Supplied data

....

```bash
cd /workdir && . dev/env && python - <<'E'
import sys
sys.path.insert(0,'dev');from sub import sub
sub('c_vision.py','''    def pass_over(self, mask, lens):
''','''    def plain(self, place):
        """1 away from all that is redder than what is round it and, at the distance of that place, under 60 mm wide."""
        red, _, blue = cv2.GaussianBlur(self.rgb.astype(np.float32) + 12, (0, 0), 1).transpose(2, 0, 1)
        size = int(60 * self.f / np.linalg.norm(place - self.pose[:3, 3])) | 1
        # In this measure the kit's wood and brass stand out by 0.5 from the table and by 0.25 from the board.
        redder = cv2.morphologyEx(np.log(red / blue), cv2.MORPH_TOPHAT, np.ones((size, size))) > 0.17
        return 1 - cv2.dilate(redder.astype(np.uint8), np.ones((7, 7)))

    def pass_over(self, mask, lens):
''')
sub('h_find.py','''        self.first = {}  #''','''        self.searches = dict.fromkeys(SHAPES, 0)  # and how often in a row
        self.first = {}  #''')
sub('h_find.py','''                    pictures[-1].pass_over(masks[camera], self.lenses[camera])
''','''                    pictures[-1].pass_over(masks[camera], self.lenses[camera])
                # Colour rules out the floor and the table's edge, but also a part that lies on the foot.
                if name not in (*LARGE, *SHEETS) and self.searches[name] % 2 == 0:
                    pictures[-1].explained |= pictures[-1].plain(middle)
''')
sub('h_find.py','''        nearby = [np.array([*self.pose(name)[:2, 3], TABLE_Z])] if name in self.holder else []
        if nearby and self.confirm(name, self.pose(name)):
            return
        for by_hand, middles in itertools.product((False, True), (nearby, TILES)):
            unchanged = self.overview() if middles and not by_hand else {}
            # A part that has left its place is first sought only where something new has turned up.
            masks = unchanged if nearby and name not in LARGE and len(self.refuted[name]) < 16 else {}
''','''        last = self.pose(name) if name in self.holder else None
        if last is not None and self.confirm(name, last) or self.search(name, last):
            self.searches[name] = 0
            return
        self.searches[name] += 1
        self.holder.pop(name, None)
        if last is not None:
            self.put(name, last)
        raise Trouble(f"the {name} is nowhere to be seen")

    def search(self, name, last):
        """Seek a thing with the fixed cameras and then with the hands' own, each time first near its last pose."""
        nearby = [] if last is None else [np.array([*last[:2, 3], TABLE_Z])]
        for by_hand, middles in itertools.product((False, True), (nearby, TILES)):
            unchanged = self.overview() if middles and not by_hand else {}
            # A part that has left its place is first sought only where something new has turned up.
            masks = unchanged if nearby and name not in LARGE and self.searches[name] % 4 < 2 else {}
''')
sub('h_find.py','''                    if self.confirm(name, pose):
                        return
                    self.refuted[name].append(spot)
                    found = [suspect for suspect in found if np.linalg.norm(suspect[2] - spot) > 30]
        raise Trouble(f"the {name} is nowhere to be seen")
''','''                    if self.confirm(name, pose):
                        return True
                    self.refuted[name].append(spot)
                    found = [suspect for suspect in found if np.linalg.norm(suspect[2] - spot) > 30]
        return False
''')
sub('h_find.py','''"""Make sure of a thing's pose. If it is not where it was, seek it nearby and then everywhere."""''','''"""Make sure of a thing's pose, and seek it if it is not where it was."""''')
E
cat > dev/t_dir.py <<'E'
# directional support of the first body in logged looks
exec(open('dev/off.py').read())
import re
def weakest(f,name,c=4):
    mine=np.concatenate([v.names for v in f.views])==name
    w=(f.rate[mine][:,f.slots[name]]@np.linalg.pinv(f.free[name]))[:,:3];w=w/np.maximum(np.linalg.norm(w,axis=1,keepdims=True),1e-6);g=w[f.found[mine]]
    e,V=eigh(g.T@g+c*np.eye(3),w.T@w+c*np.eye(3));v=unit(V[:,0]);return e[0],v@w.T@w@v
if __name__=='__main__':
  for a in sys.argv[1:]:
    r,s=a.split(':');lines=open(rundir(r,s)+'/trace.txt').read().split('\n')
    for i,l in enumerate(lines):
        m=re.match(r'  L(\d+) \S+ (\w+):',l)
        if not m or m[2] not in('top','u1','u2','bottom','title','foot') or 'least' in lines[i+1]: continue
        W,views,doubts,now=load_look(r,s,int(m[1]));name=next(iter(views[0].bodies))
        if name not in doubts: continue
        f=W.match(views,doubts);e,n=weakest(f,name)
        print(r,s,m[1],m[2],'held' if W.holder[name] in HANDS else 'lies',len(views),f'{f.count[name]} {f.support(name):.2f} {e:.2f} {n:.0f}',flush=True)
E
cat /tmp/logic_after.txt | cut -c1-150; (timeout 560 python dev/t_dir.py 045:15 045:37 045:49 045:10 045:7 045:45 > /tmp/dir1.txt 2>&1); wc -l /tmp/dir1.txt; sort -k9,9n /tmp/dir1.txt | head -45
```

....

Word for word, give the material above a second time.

```bash
cd /workdir && . dev/env && python - <<'E'
import sys
sys.path.insert(0,'dev');from sub import sub
sub('c_vision.py','''    def pass_over(self, mask, lens):
''','''    def plain(self, place):
        """1 away from all that is redder than what is round it and, at the distance of that place, under 60 mm wide."""
        red, _, blue = cv2.GaussianBlur(self.rgb.astype(np.float32) + 12, (0, 0), 1).transpose(2, 0, 1)
        size = int(60 * self.f / np.linalg.norm(place - self.pose[:3, 3])) | 1
        # In this measure the kit's wood and brass stand out by 0.5 from the table and by 0.25 from the board.
        redder = cv2.morphologyEx(np.log(red / blue), cv2.MORPH_TOPHAT, np.ones((size, size))) > 0.17
        return 1 - cv2.dilate(redder.astype(np.uint8), np.ones((7, 7)))

    def pass_over(self, mask, lens):
''')
sub('h_find.py','''        self.first = {}  #''','''        self.searches = dict.fromkeys(SHAPES, 0)  # and how often in a row
        self.first = {}  #''')
sub('h_find.py','''                    pictures[-1].pass_over(masks[camera], self.lenses[camera])
''','''                    pictures[-1].pass_over(masks[camera], self.lenses[camera])
                # Colour rules out the floor and the table's edge, but also a part that lies on the foot.
                if name not in (*LARGE, *SHEETS) and self.searches[name] % 2 == 0:
                    pictures[-1].explained |= pictures[-1].plain(middle)
''')
sub('h_find.py','''        nearby = [np.array([*self.pose(name)[:2, 3], TABLE_Z])] if name in self.holder else []
        if nearby and self.confirm(name, self.pose(name)):
            return
        for by_hand, middles in itertools.product((False, True), (nearby, TILES)):
            unchanged = self.overview() if middles and not by_hand else {}
            # A part that has left its place is first sought only where something new has turned up.
            masks = unchanged if nearby and name not in LARGE and len(self.refuted[name]) < 16 else {}
''','''        last = self.pose(name) if name in self.holder else None
        if last is not None and self.confirm(name, last) or self.search(name, last):
            self.searches[name] = 0
            return
        self.searches[name] += 1
        self.holder.pop(name, None)
        if last is not None:
            self.put(name, last)
        raise Trouble(f"the {name} is nowhere to be seen")

    def search(self, name, last):
        """Seek a thing with the fixed cameras and then with the hands' own, each time first near its last pose."""
        nearby = [] if last is None else [np.array([*last[:2, 3], TABLE_Z])]
        for by_hand, middles in itertools.product((False, True), (nearby, TILES)):
            unchanged = self.overview() if middles and not by_hand else {}
            # A part that has left its place is first sought only where something new has turned up.
            masks = unchanged if nearby and name not in LARGE and self.searches[name] % 4 < 2 else {}
''')
sub('h_find.py','''                    if self.confirm(name, pose):
                        return
                    self.refuted[name].append(spot)
                    found = [suspect for suspect in found if np.linalg.norm(suspect[2] - spot) > 30]
        raise Trouble(f"the {name} is nowhere to be seen")
''','''                    if self.confirm(name, pose):
                        return True
                    self.refuted[name].append(spot)
                    found = [suspect for suspect in found if np.linalg.norm(suspect[2] - spot) > 30]
        return False
''')
sub('h_find.py','''"""Make sure of a thing's pose. If it is not where it was, seek it nearby and then everywhere."""''','''"""Make sure of a thing's pose, and seek it if it is not where it was."""''')
E
cat > dev/t_dir.py <<'E'
# directional support of the first body in logged looks
exec(open('dev/off.py').read())
import re
def weakest(f,name,c=4):
    mine=np.concatenate([v.names for v in f.views])==name
    w=(f.rate[mine][:,f.slots[name]]@np.linalg.pinv(f.free[name]))[:,:3];w=w/np.maximum(np.linalg.norm(w,axis=1,keepdims=True),1e-6);g=w[f.found[mine]]
    e,V=eigh(g.T@g+c*np.eye(3),w.T@w+c*np.eye(3));v=unit(V[:,0]);return e[0],v@w.T@w@v
if __name__=='__main__':
  for a in sys.argv[1:]:
    r,s=a.split(':');lines=open(rundir(r,s)+'/trace.txt').read().split('\n')
    for i,l in enumerate(lines):
        m=re.match(r'  L(\d+) \S+ (\w+):',l)
        if not m or m[2] not in('top','u1','u2','bottom','title','foot') or 'least' in lines[i+1]: continue
        W,views,doubts,now=load_look(r,s,int(m[1]));name=next(iter(views[0].bodies))
        if name not in doubts: continue
        f=W.match(views,doubts);e,n=weakest(f,name)
        print(r,s,m[1],m[2],'held' if W.holder[name] in HANDS else 'lies',len(views),f'{f.count[name]} {f.support(name):.2f} {e:.2f} {n:.0f}',flush=True)
E
cat /tmp/logic_after.txt | cut -c1-150; (timeout 560 python dev/t_dir.py 045:15 045:37 045:49 045:10 045:7 045:45 > /tmp/dir1.txt 2>&1); wc -l /tmp/dir1.txt; sort -k9,9n /tmp/dir1.txt | head -45
```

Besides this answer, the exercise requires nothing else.